The Venus of Brassempouy


  • Age: Around 23,000 BCE
  • Material: Mammoth ivory tusk
  • Found: Brassempouy (France) in 1892
  • Present Location: Musée d'Archéologie Nationale in Saint-Germain-en-Laye (France)
  • Length: 3.65cm
  • Width: cm
  • Depth: cm

move cursor over images to magnify replica

The Venus of Brassempouy (or "Lady with the Hood") was discovered in 1892 by Edouard Piette and Joseph de Laporterie. The figurine was discovered during an archeological investigation of two French caves near Brassempouy, known as the Galerie des Hyènes (Gallery of the Hyenas) and the Grotte du Pape (the Pope's Cave).
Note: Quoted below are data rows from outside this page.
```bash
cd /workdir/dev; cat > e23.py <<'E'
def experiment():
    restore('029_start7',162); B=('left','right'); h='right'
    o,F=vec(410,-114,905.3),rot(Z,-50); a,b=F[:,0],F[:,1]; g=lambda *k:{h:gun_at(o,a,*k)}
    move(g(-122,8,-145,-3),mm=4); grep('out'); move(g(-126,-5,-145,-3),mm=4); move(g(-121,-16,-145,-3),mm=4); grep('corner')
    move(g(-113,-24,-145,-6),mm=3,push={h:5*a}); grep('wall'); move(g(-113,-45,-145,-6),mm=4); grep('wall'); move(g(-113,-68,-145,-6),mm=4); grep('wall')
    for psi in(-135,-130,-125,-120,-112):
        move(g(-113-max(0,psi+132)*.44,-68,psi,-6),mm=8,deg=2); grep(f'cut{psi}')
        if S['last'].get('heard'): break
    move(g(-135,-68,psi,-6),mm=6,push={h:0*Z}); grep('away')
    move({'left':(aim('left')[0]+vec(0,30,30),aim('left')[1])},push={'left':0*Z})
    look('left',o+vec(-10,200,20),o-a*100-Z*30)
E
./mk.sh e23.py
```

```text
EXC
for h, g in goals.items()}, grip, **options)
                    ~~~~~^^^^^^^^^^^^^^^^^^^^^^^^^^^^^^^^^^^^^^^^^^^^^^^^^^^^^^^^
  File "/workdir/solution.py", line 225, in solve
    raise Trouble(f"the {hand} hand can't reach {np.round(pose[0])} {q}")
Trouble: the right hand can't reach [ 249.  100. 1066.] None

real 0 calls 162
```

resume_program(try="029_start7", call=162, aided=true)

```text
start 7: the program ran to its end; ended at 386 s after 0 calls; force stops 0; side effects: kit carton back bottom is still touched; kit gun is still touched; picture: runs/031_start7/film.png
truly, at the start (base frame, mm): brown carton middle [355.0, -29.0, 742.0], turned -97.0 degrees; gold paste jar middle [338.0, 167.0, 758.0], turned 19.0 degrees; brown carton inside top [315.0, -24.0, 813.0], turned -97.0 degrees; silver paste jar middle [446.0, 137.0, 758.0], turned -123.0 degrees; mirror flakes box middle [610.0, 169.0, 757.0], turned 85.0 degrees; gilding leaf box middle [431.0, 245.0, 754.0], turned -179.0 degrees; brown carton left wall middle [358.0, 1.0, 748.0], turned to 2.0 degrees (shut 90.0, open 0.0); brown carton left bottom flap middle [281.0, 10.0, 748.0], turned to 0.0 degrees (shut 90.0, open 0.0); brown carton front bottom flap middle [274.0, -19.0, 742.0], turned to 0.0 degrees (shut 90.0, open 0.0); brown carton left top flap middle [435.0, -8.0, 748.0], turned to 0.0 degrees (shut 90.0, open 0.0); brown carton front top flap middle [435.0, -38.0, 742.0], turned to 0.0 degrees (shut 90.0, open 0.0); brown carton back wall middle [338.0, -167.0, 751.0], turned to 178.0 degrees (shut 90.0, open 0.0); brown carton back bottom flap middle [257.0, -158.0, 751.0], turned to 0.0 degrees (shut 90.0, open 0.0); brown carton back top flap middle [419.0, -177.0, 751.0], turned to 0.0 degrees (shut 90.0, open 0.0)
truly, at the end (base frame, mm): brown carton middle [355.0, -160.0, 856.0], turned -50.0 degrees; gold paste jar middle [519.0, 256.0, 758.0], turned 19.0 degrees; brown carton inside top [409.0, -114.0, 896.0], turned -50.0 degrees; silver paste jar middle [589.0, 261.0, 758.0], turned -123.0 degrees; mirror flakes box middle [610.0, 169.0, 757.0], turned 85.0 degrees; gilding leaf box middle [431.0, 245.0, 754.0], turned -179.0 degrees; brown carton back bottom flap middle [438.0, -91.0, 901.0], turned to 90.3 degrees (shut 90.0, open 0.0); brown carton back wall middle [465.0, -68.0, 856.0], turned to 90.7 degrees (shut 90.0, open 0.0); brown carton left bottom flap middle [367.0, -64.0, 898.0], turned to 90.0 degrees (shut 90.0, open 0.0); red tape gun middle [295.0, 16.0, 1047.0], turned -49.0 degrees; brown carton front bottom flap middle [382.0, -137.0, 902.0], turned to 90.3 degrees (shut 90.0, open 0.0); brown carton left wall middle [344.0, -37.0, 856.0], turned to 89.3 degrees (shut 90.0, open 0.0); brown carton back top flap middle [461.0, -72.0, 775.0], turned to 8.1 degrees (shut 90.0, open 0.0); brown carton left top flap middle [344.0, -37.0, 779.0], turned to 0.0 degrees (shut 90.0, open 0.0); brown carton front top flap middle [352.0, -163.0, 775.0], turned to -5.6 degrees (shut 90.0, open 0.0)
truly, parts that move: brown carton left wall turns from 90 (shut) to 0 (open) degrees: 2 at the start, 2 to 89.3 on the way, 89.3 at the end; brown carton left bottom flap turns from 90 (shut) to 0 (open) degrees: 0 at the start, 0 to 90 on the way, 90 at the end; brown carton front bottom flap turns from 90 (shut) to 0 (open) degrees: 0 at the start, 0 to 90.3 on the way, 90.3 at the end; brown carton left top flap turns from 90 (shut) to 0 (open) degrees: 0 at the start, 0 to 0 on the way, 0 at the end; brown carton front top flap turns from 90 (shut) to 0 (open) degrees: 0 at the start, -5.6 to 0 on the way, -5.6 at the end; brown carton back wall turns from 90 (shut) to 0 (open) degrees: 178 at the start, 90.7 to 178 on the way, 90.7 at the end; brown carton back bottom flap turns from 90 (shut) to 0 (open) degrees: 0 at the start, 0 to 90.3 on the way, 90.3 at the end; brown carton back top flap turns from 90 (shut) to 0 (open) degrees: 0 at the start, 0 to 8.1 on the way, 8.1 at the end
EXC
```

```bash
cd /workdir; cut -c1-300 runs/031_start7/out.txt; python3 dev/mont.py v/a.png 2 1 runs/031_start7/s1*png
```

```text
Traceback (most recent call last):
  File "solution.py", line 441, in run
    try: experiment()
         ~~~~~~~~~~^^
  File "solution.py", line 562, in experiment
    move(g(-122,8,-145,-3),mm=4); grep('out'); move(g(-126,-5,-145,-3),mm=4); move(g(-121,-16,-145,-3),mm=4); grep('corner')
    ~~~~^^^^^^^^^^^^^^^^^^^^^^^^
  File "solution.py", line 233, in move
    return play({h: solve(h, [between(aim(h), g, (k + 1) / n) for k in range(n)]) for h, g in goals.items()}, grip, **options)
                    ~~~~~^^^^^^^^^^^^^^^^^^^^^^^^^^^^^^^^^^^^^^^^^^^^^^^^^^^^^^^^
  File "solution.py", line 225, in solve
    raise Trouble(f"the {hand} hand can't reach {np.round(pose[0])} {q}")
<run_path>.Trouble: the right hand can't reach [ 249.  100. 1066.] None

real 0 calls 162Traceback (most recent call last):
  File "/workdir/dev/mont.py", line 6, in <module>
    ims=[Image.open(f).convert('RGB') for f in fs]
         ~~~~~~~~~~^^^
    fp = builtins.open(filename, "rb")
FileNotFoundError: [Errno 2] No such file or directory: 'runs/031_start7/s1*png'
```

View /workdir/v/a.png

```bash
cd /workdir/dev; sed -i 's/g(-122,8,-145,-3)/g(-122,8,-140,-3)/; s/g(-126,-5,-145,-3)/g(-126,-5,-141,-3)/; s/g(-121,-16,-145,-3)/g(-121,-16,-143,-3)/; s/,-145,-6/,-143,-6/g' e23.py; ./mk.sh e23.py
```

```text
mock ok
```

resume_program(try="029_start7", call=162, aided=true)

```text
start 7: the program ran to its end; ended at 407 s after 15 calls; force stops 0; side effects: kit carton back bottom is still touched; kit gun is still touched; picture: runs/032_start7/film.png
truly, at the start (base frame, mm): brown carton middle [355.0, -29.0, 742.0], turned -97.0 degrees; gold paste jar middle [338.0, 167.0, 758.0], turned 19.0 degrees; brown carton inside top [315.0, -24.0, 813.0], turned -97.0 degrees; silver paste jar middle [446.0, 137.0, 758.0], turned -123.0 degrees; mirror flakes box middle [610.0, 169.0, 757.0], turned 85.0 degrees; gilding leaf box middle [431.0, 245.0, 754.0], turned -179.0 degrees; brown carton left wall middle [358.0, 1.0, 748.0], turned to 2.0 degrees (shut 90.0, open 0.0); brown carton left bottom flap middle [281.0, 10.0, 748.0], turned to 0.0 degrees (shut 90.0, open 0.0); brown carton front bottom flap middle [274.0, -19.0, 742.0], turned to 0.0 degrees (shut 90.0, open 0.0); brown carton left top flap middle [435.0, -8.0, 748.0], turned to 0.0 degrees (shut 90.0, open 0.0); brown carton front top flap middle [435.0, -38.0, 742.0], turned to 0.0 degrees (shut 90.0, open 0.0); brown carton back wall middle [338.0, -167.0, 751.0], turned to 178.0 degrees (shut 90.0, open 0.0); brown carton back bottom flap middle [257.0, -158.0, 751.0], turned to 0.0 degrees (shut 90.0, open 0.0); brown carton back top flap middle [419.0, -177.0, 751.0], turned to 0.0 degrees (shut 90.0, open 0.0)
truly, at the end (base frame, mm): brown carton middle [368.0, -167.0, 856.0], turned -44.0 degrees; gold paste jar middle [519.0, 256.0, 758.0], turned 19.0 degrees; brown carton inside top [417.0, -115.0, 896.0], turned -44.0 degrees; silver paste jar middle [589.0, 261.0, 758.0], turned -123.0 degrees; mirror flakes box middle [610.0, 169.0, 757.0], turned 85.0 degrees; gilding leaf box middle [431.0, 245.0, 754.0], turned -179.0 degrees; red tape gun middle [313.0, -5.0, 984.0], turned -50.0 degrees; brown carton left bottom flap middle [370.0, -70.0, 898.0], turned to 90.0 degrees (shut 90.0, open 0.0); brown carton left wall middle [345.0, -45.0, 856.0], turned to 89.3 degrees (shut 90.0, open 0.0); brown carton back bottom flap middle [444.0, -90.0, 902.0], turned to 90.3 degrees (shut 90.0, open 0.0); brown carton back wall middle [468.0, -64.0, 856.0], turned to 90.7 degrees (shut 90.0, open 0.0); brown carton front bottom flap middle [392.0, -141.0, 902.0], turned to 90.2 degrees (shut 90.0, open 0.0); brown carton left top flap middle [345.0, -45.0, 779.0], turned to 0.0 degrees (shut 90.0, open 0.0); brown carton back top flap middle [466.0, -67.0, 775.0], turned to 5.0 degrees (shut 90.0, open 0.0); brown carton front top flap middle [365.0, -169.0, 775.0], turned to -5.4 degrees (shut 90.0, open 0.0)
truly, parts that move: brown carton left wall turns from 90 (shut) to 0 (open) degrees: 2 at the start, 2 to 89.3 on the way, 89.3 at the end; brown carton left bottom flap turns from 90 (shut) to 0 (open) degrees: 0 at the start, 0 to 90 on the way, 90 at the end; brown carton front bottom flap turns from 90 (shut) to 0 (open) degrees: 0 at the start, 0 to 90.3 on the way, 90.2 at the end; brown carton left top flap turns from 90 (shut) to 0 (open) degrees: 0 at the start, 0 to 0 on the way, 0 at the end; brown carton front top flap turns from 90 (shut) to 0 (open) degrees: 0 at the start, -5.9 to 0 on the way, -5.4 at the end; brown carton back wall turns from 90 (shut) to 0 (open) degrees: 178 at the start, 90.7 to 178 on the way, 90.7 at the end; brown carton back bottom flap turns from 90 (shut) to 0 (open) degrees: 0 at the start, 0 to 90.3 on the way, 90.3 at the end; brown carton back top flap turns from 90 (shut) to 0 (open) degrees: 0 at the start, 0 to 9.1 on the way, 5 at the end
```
Her tranquil face is triangular and with forehead, nose and brows are carved in relief, the mouth is absent. The top and sides are incised with a representation of braided hair or an Egyptian-style headdress (image below). A vertical crack on the right side of the face is probably due to a flaw in the ivory.

(© Libor Balák, Antropark - with kind permission)

There is some controversy about its authenticity, as it was recovered at a dig where the workers were paid by what they discovered. However the French post office honored the venus with a 2Fr stamp (above right) issued in March 1976 and designed by Georges Betemps.